Por Huber Lopez / @HeyBun

“Name one genius that ain’t crazy”, es una de las líneas más importantes de todo este álbum, y no solo por su cualidad egocéntrica, también por qué demuestra cuan consciente está de cómo es percibido en la luz pública:  una figura significativa en la cultura musical que es infame por su personalidad narcisista, explosiva y poco usual para el acostumbrado arquetipo de una celebridad de su altura. Esta herramienta auto-analítica es la que define todo el concepto detrás del séptimo álbum de estudio de Kanye West.

Luego de haber sufrido tres cambios de título en menos de dos meses, “The Life Of Pablo” es el nombre que engloba de forma perfecta todos los temas que explora Kanye en este trabajo discográfico, incluso cuando el contenido parece superfluo en algunas canciones, este juega una parte muy importante dentro de un cuadro muy complejo y es importante verlo de esa forma, como una pintura, donde temas como sus relaciones interpersonales, su fe en la religión y los conflictos internos que tiene con ella, sus vulnerabilidades, su pasión, y su estilo de vida actúan como pinceladas de un autorretrato donde él se ve como Pablo.

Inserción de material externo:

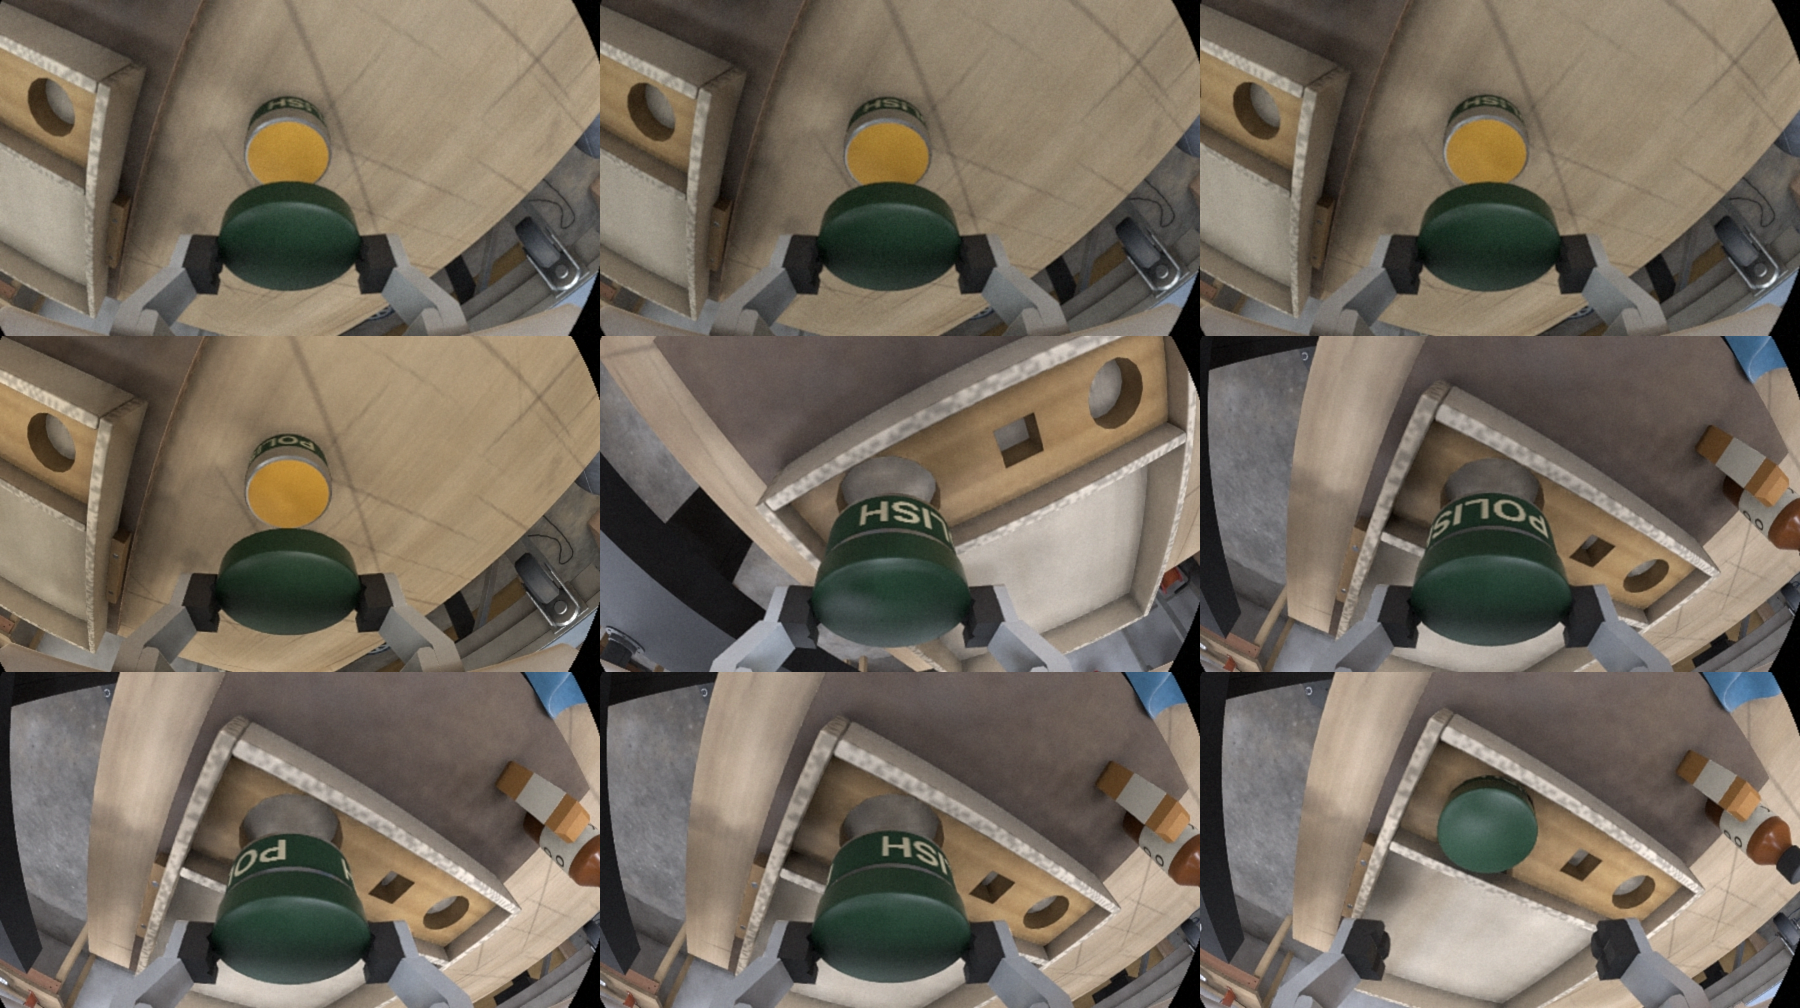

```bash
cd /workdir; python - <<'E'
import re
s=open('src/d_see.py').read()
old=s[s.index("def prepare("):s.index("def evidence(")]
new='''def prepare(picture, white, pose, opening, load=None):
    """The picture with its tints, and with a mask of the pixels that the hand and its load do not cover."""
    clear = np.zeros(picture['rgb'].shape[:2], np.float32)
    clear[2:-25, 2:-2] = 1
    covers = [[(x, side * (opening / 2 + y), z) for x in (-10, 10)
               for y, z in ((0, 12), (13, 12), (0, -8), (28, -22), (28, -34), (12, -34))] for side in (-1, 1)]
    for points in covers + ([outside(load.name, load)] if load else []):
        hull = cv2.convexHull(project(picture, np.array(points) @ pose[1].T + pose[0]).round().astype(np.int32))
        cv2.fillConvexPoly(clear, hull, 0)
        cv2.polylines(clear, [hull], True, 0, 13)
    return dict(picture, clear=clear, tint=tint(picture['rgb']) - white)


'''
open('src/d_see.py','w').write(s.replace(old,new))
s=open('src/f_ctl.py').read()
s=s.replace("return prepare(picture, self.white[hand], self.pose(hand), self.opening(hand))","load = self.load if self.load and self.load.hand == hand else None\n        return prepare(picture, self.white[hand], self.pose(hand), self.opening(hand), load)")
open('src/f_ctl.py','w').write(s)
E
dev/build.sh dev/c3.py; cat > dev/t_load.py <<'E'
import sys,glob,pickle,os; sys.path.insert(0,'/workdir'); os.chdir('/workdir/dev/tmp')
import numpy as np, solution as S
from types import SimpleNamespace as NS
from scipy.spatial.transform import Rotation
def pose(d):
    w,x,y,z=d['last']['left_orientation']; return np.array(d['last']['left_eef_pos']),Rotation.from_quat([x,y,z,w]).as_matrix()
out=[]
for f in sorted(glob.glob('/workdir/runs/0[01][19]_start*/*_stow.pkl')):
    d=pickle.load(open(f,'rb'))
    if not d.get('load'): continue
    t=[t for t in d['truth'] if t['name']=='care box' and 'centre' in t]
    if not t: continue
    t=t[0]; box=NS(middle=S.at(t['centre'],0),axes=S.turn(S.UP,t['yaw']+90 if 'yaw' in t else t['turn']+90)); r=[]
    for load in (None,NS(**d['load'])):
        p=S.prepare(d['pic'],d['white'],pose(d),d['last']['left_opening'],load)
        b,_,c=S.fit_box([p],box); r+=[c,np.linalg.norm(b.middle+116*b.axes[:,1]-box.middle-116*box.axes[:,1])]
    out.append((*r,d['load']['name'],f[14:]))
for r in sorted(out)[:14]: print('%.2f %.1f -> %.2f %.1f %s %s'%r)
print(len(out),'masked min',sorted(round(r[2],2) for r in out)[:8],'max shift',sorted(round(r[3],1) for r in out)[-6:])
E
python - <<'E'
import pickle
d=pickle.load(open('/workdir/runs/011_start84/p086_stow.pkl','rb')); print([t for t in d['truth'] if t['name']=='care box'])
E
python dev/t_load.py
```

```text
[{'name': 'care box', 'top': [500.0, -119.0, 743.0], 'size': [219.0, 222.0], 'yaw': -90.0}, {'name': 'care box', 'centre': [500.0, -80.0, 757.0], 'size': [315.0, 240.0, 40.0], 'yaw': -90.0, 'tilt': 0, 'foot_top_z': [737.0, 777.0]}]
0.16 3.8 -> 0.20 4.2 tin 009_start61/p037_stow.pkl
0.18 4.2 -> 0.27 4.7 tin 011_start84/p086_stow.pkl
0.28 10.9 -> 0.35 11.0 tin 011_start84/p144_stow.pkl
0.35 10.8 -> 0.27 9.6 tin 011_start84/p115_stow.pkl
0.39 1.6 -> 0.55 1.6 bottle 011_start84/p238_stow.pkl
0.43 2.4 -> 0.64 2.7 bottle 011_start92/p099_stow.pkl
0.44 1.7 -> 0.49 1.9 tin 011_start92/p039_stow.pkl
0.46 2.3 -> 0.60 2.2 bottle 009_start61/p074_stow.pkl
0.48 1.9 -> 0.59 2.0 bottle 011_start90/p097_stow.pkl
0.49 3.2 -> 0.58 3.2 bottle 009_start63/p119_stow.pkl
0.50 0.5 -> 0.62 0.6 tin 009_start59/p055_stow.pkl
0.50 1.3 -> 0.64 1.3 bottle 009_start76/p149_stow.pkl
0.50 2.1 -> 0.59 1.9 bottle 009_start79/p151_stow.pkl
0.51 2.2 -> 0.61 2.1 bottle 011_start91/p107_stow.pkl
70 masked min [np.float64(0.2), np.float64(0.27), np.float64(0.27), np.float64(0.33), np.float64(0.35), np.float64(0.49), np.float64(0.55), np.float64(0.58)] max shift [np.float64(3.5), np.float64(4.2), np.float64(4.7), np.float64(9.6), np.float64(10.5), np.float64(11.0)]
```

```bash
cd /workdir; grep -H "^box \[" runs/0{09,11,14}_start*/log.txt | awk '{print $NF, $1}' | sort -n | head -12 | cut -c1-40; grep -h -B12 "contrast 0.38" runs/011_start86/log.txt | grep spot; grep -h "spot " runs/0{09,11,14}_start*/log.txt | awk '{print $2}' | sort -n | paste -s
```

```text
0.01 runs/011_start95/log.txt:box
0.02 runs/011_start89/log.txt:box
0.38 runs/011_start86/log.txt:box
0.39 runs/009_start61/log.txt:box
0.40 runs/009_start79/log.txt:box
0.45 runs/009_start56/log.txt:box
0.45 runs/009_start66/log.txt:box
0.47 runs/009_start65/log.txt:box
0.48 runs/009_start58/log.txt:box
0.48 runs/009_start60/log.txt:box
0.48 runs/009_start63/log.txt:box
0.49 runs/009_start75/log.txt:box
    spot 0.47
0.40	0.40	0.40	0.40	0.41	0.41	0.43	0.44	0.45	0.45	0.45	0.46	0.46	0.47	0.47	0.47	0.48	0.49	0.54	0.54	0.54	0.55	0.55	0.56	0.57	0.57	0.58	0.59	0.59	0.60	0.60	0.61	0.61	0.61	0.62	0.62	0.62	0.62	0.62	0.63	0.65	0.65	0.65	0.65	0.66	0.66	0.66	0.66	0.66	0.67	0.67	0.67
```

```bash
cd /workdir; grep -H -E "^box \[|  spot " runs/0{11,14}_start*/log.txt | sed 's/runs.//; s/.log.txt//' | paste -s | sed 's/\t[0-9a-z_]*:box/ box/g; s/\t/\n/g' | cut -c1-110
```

Éste es el álbum que intenta explicar quién es Kanye West. “Ultra Light Beams”, la primera canción de 18 tracks en total, abre este trabajo discográfico con coros gospel masivos, una percusión de uso moderado y producción minimalista. La canción parece describir una guerra interna sobre su fe en la religión, donde líneas como “I’m tryna keep my faith, but I’m looking for more” y “ So why send depression, not blessings? “Why, oh why’d you do me wrong?” son seguidas por uno de los features más estelares del álbum donde Chance The Rapper actúa como una voz interna y firme que responde a sus dudas religiosas con frases que reafirman su fe de manera sólida.

kanye

A esto le sigue una canción en dos partes que explora relaciones conflictivas y/o distanciadas en su vida, la primera parte de “Father Stretch My Hands” hace referencias sutiles a su tumultuosa relación con la modelo Amber Rose (2008-2010). Mientras la segunda parte habla sobre su relación con su padre, éste es un tema recurrente a través de todo el álbum, las dudas sobre la autenticidad de sus relaciones.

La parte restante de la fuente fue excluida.